What I will say here:



  • The outgoing deputies of the National Assembly, almost all pro-military junta, are shamelessly approving all kinds of laws that are anything but constitutional. They are making the work of the democratic forces as difficult as possible, approving several laws a day without any consultation or real discussion. They have up to 4th January to do that.
  • Among other things, there is a weird law approving a one-entry point for Internet in order to "protect against pornography" and other things, but in reality to try to control the information flowing to the big public, just like in China and Belarus now. The "vice president for Science and Technology" of the Military Regime, an old communist with an extremely good salary not just for Venezuelan standards but for Europe, declared, among other things, that "there is not only Internet, Internet is just one means, there is also Mozilla and..." This is the kind of preparation military and former guerrillas (against democratic governments, mind, not like in Brazil or Argentina against dictatorships) have. No wonder the Finance minister, as Miguel wrote, is an fan of the North Korean model.
  • Some of the key "opposition" leaders seem to be - as usual - on vacation, even though we expected the regime to go into offensive mode during Christmas time, as it usually does.

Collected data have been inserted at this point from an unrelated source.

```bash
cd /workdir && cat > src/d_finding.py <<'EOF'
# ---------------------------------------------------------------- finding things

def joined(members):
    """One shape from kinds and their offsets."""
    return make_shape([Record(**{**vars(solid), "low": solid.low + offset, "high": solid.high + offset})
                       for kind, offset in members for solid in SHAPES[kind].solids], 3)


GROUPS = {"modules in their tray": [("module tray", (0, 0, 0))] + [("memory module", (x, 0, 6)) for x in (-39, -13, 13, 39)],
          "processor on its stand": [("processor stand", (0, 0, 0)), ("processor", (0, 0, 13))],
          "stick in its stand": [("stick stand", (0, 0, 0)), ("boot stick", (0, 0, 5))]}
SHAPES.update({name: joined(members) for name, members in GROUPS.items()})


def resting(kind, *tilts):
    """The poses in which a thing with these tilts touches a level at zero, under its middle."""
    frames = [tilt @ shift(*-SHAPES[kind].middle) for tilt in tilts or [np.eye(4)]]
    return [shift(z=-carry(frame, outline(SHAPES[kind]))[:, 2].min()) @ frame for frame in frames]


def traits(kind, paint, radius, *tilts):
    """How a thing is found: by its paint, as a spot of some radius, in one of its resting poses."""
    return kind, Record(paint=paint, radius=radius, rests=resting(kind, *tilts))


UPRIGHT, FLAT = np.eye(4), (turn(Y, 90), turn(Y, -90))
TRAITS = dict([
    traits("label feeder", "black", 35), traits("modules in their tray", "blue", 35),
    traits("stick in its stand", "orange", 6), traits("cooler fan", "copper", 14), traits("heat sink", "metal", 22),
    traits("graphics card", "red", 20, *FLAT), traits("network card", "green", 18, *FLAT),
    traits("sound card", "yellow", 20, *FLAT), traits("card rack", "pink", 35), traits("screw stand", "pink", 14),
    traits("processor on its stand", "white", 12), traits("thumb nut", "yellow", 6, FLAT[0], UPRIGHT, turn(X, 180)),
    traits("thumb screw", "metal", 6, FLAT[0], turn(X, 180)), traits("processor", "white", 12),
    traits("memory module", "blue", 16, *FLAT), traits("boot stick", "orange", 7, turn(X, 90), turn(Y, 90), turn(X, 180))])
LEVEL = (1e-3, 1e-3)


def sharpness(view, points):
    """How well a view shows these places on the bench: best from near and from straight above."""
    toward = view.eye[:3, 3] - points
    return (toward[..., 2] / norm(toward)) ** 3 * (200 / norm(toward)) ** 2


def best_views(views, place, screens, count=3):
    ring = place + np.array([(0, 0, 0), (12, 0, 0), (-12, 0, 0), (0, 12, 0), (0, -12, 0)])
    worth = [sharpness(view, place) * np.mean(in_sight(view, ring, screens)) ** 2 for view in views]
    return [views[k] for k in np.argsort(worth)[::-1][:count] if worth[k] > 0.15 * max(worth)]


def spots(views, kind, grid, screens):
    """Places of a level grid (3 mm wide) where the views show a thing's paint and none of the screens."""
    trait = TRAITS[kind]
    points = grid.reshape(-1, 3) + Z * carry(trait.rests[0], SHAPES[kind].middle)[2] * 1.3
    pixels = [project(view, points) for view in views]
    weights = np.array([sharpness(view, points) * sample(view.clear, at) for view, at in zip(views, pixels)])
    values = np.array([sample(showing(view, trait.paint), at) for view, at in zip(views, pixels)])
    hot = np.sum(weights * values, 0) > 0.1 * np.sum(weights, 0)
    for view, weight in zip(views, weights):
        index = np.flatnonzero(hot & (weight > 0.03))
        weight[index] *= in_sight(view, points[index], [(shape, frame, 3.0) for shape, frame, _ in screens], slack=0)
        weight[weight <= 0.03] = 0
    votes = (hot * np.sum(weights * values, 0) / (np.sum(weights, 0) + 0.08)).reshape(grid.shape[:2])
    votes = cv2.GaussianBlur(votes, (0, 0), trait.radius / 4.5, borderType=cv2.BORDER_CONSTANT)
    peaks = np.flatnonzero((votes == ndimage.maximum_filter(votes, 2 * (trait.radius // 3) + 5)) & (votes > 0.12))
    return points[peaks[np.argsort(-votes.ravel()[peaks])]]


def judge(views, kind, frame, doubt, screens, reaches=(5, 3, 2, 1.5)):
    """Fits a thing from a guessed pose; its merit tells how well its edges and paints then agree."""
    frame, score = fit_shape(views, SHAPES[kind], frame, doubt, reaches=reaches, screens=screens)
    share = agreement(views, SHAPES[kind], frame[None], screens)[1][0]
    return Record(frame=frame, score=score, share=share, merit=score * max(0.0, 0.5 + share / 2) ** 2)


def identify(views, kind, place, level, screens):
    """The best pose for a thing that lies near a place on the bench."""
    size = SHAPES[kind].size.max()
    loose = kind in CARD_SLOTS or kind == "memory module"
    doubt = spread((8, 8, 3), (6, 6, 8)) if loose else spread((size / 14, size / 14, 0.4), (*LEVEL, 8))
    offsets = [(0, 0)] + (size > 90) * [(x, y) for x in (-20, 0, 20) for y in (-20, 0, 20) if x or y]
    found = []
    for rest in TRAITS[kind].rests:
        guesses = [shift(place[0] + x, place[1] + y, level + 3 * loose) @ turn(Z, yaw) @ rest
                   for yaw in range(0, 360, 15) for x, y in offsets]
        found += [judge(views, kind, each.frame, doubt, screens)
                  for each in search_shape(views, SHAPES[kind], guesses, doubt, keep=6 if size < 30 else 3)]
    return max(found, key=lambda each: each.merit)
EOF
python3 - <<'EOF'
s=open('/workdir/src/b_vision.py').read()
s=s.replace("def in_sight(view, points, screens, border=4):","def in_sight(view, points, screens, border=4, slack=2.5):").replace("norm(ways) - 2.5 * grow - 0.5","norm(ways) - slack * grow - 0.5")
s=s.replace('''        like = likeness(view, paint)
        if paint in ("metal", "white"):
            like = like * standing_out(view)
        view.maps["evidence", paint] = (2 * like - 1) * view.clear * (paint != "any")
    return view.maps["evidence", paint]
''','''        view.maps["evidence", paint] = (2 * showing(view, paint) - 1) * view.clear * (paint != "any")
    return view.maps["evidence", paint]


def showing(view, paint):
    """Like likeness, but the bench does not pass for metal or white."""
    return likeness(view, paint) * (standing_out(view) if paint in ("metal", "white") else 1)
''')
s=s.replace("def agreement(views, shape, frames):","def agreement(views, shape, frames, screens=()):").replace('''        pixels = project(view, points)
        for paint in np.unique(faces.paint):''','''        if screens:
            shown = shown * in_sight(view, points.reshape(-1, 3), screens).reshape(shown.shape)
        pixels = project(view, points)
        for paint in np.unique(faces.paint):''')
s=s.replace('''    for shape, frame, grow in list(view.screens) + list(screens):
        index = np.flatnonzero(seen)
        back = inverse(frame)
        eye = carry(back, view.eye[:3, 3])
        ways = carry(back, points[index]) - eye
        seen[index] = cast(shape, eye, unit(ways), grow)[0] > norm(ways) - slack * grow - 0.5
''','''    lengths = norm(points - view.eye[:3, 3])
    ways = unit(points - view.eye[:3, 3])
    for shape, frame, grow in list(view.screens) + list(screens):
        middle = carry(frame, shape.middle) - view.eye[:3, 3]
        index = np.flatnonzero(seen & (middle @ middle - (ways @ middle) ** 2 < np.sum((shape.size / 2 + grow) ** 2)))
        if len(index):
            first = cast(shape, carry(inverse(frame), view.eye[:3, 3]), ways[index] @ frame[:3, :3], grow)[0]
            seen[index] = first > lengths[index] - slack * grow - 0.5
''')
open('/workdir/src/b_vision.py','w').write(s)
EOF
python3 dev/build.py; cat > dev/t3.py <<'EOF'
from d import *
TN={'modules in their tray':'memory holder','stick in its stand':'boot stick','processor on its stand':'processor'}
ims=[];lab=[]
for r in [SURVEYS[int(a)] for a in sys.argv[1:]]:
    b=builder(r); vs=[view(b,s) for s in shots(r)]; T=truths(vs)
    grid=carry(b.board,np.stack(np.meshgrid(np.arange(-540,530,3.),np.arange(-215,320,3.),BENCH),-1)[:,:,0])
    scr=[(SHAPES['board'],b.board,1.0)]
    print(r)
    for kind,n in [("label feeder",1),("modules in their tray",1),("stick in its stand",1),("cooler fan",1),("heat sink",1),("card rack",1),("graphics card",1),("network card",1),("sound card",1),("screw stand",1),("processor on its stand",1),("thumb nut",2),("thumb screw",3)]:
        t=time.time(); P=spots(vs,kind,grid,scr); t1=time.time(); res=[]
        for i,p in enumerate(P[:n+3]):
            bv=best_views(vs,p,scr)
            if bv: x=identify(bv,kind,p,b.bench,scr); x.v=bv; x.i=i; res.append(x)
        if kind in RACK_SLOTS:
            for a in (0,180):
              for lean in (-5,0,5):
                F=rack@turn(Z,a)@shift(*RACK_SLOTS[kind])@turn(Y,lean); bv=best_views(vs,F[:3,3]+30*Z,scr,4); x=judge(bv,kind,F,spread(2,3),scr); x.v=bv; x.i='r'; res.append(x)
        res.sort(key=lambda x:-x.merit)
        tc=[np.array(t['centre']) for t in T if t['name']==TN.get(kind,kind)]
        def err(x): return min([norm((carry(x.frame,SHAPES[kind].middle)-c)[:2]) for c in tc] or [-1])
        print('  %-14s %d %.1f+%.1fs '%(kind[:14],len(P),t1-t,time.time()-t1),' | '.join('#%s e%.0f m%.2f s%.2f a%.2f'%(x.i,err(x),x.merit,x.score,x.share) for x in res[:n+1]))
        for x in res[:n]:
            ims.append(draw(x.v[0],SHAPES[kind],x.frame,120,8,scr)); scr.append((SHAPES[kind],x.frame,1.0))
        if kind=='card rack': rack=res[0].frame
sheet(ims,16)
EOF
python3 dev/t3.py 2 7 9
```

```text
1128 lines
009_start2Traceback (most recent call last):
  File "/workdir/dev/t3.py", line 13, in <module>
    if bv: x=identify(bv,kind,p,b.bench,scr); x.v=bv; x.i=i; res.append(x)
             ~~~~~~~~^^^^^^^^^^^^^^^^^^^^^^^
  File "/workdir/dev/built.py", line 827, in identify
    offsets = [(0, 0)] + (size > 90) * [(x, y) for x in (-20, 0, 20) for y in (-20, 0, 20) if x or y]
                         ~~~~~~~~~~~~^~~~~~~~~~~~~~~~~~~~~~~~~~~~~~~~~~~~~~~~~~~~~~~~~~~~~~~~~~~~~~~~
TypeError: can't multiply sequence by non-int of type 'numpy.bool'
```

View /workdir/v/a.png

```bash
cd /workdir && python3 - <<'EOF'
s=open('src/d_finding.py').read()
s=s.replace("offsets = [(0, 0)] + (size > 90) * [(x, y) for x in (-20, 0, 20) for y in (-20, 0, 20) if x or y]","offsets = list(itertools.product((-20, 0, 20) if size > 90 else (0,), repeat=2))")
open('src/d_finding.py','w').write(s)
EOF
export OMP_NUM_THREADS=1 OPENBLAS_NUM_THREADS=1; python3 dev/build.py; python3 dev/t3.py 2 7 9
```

  • The military are taking over some of the most fertile lands in the Banana Republic of Venezuela...supposedly to give it to homeless people but apparently to build fincas to grow bananas for the Russians! If you read Russian or want to use a machine translation software on it, go to the Ria page. I have no time to go into all the details, many of which are about projects that will never take place or that make no sense. I will just mention this: apparently, Medvedev told Hugo the Coupster that the banana plantations could produce up to 20 000 jobs. Medvedev also told Hugo that Russia could invest millions of dollars there. And Hugo goes for it. The guy speaks for hours a week about how previous governments sold off Venezuela, but the way he plans and negotiates everything seems worse than the way our Indian ancestors negotiated gold for broken glass. Of course, the regime won't touch the lands of the Chávez clan, the lands of the Ramirez Chacín clan or the lands of many other boliburgueses.

Sorry, no more time. Bet on this: Chavismo will try to keep tension so high that National Assembly sessions will become a show. And most of Latin America is overtaking Venezuela and Venezuela is sinking in its self-inflicted "Bolivarian" nightmare.